Celebramos amanhã mais um aniversário de um dos momentos fundadores da democracia portuguesa. Não era nascida e, por isso, não vivi nem participei do calor e da novidade daquela altura.

Na escola, nos livros e documentários estudei a memória histórica desse período que se perpetua no tempo e lembro, por isso, o 25 de Abril como a data que abriu portas à liberdade. Vivo este dia com o entusiasmo próprio de quem, não tendo vivido o tempo revolucionário, reconhece a importância histórica do momento e, sobretudo, de quem está inconformada com o incumprimento das promessas de Abril, quase cinco décadas depois.

A geração que, em 1974, fez a Revolução, abriu caminho à aprovação da Constituição que celebra, também amanhã, 45 anos de vigência. Constituição que instituiu o Estado de direito democrático que conhecemos e que permitiu a Portugal caminhar rumo à adesão à comunidade europeia, o que veio a acontecer uma década depois.
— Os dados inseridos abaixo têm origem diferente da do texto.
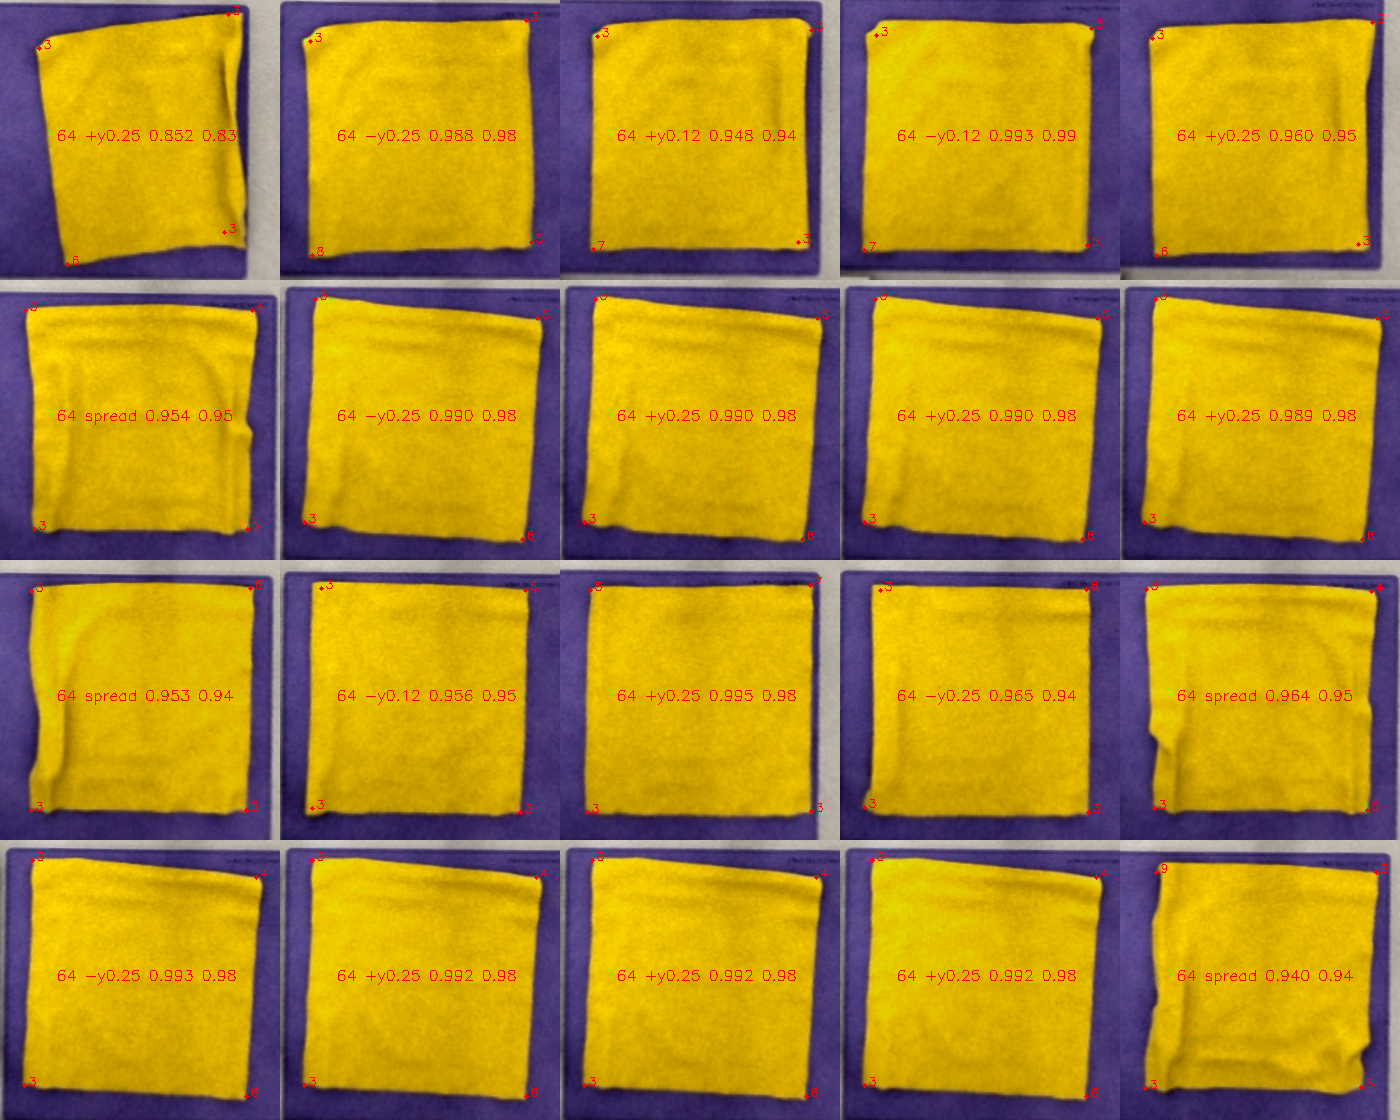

A Constituição é um reduto dos direitos conquistados em Abril e o maior símbolo do compromisso de Portugal com os Direitos Humanos e com uma identidade profundamente europeia e global.

Hoje, a generalidade da geração que governa o país não fez o 25 de Abril. É a geração que assistiu, muito jovem, à Revolução. É a geração que está a falhar naquilo que Abril melhor significa: na construção de uma ideia de um país livre e de um futuro coletivo com oportunidades para todos.

Nos primeiros 20 anos de democracia, o país mudou. A integração europeia alimentou a expansão da economia, os salários cresceram, os portugueses tiveram cada vez mais acesso a escolas, hospitais e universidades de qualidade. No entanto, o impulso e pujança de modernização parecem ter perdido fulgor. Entre crises económicas e gestão corrente Portugal carece hoje de uma visão inspiradora semelhante àquela que fundou a democracia.

Em 1974 urgia a Portugal “Descolonizar, democratizar e desenvolver”. Em 2021, apenas a descolonização se fez, nas circunstâncias que conhecemos. A nossa democracia sobrevive com uma fraca participação dos cidadãos, que diminui de eleição para eleição. O nosso desenvolvimento deixa muito a desejar e, nas últimas décadas, temos ficado para trás nos níveis de crescimento. Deixámos, há muito, o “pelotão da frente” da Europa.

Este é o grande desafio da minha geração, que não fez, viveu ou assistiu ao 25 de Abril: a renovação da esperança. Temos de ser mais “pais do nosso futuro que filhos do nosso passado”.